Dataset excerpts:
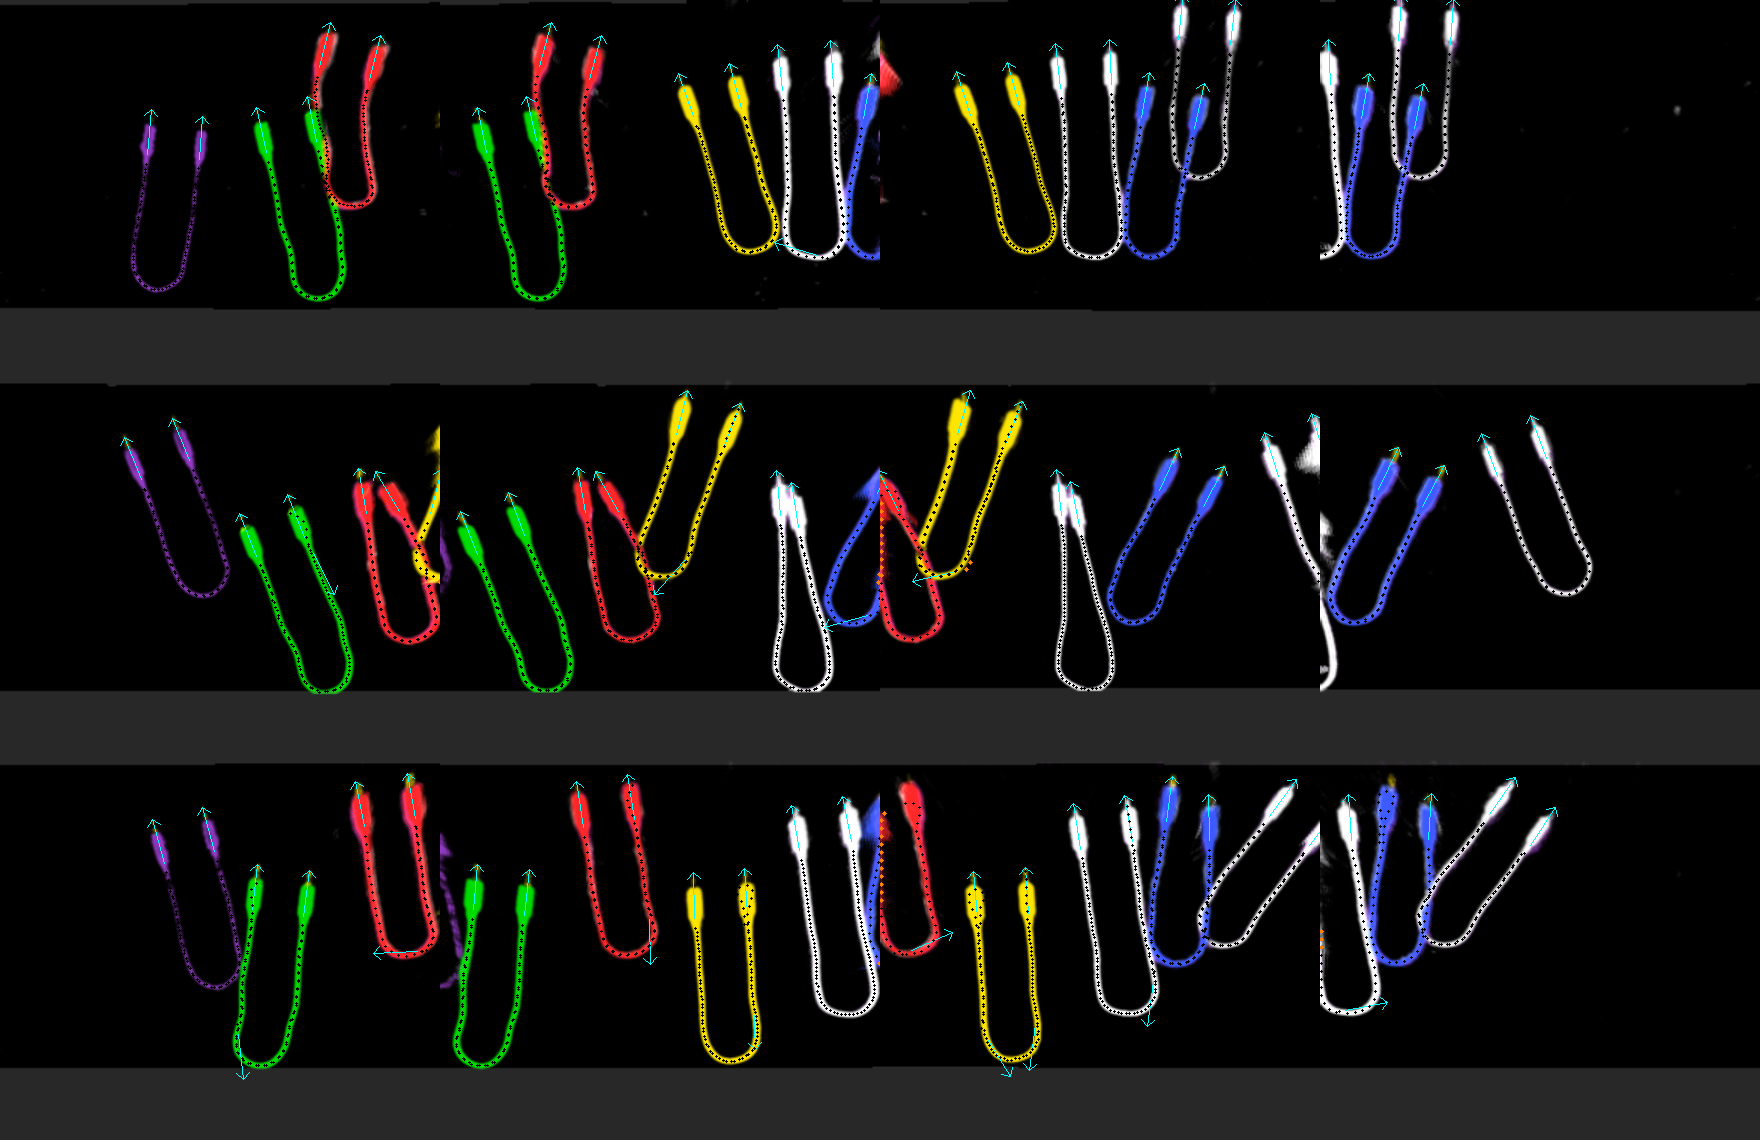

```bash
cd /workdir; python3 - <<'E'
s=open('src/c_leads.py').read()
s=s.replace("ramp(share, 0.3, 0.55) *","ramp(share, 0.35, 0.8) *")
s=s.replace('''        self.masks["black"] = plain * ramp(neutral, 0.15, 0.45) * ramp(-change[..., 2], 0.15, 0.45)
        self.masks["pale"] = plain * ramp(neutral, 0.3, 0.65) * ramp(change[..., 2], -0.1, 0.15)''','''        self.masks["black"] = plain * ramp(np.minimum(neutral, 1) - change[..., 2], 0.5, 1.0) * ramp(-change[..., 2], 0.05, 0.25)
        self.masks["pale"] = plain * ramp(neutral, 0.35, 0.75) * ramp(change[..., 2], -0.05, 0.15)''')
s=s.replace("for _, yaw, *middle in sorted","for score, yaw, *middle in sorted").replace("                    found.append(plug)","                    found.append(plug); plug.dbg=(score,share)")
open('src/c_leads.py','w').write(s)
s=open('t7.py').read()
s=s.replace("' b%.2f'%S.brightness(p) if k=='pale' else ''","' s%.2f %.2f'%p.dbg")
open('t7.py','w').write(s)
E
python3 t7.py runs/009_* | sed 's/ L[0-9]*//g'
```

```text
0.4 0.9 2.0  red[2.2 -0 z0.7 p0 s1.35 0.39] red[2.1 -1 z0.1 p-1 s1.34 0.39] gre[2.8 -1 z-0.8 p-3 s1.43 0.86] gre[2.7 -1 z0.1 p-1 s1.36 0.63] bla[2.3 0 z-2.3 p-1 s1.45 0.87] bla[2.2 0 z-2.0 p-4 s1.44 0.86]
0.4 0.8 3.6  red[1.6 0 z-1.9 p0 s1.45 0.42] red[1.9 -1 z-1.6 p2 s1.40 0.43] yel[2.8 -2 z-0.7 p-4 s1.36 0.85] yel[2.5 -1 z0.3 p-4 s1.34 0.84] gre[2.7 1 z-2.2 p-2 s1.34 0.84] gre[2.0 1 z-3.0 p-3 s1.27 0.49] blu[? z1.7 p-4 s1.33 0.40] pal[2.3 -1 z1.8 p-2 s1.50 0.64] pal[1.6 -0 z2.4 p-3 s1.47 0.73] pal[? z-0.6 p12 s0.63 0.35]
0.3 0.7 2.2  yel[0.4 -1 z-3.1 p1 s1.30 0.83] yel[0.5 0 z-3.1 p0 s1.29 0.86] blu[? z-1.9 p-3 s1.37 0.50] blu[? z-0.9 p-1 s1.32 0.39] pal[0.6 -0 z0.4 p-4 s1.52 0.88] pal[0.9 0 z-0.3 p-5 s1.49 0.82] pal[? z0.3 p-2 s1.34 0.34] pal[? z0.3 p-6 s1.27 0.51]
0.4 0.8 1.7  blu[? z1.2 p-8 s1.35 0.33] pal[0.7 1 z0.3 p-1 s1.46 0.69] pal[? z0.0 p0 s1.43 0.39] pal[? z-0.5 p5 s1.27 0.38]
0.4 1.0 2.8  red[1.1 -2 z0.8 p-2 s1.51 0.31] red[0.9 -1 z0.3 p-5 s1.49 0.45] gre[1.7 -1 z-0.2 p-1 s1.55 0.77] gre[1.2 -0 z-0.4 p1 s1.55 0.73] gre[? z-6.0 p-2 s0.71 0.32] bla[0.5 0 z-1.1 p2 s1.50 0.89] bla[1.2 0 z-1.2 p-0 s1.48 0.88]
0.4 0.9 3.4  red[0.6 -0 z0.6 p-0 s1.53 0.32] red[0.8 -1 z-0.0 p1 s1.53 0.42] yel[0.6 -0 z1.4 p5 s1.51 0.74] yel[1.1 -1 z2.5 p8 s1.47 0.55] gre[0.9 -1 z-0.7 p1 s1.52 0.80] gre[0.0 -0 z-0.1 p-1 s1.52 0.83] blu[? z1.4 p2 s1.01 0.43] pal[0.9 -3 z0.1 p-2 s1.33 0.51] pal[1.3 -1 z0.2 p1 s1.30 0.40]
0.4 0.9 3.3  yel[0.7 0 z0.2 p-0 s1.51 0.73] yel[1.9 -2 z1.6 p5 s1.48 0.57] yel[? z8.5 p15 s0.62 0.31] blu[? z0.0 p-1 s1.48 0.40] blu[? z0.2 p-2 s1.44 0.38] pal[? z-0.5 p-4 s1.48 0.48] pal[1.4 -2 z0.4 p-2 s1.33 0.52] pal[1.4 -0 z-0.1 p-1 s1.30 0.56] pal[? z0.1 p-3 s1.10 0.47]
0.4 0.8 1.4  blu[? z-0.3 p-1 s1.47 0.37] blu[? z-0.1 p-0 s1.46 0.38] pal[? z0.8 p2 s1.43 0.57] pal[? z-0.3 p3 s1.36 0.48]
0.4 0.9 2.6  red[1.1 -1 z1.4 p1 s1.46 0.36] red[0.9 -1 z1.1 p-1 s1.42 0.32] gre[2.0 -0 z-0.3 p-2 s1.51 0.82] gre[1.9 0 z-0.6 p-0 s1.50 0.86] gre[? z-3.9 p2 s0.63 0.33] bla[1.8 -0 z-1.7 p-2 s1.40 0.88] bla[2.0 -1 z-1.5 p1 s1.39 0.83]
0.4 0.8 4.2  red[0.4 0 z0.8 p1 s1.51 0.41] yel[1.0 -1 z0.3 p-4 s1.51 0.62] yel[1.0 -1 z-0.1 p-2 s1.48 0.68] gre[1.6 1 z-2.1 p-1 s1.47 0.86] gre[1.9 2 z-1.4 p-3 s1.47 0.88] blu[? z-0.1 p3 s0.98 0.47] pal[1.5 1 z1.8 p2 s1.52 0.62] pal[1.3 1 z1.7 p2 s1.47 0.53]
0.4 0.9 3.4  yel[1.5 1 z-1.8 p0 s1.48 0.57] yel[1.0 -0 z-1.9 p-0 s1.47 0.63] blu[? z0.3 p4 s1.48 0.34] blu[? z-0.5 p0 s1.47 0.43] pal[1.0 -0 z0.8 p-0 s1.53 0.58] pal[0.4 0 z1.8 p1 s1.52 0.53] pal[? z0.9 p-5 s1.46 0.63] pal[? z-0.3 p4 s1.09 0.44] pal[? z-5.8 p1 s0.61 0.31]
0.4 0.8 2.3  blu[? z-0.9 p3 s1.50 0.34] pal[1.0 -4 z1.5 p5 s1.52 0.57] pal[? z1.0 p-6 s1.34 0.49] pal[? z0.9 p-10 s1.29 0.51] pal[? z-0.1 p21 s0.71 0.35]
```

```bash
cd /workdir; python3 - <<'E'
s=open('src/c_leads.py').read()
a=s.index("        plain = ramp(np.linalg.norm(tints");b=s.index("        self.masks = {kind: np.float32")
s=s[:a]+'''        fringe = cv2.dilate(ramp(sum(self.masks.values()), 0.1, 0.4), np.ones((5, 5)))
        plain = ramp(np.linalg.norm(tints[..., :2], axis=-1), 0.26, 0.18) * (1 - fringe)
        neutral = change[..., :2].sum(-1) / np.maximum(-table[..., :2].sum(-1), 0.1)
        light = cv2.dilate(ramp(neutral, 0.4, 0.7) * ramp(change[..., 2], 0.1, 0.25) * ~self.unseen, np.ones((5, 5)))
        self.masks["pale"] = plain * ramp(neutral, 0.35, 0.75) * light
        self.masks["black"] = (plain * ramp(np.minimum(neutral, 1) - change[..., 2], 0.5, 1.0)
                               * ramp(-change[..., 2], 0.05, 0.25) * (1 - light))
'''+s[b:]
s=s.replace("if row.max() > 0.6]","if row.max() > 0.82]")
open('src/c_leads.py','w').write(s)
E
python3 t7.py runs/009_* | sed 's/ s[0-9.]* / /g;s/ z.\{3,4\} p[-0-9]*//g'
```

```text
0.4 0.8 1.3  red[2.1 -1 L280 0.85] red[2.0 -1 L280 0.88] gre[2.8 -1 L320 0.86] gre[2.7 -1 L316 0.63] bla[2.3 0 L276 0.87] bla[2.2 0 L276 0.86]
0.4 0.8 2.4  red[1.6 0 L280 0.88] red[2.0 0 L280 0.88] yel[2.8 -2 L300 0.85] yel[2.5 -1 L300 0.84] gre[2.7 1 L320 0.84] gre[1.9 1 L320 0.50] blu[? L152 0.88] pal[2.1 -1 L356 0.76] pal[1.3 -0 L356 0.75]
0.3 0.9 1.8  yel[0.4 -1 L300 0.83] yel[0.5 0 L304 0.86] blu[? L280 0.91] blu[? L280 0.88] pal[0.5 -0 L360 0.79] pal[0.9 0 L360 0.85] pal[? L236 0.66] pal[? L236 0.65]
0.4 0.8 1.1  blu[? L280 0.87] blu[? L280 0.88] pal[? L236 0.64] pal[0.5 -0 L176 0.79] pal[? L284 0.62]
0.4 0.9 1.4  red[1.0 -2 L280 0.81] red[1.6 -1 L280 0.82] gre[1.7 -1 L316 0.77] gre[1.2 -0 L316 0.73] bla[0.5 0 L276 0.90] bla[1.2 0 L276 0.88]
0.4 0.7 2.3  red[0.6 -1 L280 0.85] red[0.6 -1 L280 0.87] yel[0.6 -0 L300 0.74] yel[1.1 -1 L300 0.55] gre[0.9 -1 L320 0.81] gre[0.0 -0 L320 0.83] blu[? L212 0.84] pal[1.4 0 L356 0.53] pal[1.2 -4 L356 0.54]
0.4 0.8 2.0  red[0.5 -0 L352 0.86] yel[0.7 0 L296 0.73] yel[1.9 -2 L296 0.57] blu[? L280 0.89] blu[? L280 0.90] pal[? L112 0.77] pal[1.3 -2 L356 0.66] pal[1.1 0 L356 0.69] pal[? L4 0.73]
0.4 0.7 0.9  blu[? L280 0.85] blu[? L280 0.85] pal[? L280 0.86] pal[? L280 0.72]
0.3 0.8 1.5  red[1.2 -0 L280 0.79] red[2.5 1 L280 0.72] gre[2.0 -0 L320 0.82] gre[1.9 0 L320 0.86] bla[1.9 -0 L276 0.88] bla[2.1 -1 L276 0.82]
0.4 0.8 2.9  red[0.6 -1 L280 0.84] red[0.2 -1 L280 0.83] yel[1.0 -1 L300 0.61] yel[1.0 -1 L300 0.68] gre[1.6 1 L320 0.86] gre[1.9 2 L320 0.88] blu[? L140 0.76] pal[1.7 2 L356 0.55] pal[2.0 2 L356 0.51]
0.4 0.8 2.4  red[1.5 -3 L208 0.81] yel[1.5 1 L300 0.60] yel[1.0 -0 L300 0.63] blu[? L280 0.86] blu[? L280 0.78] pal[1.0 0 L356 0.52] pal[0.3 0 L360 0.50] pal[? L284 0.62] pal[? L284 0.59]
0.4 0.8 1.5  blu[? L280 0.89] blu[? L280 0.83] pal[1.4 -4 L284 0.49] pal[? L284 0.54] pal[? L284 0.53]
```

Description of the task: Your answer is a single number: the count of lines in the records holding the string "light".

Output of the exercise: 3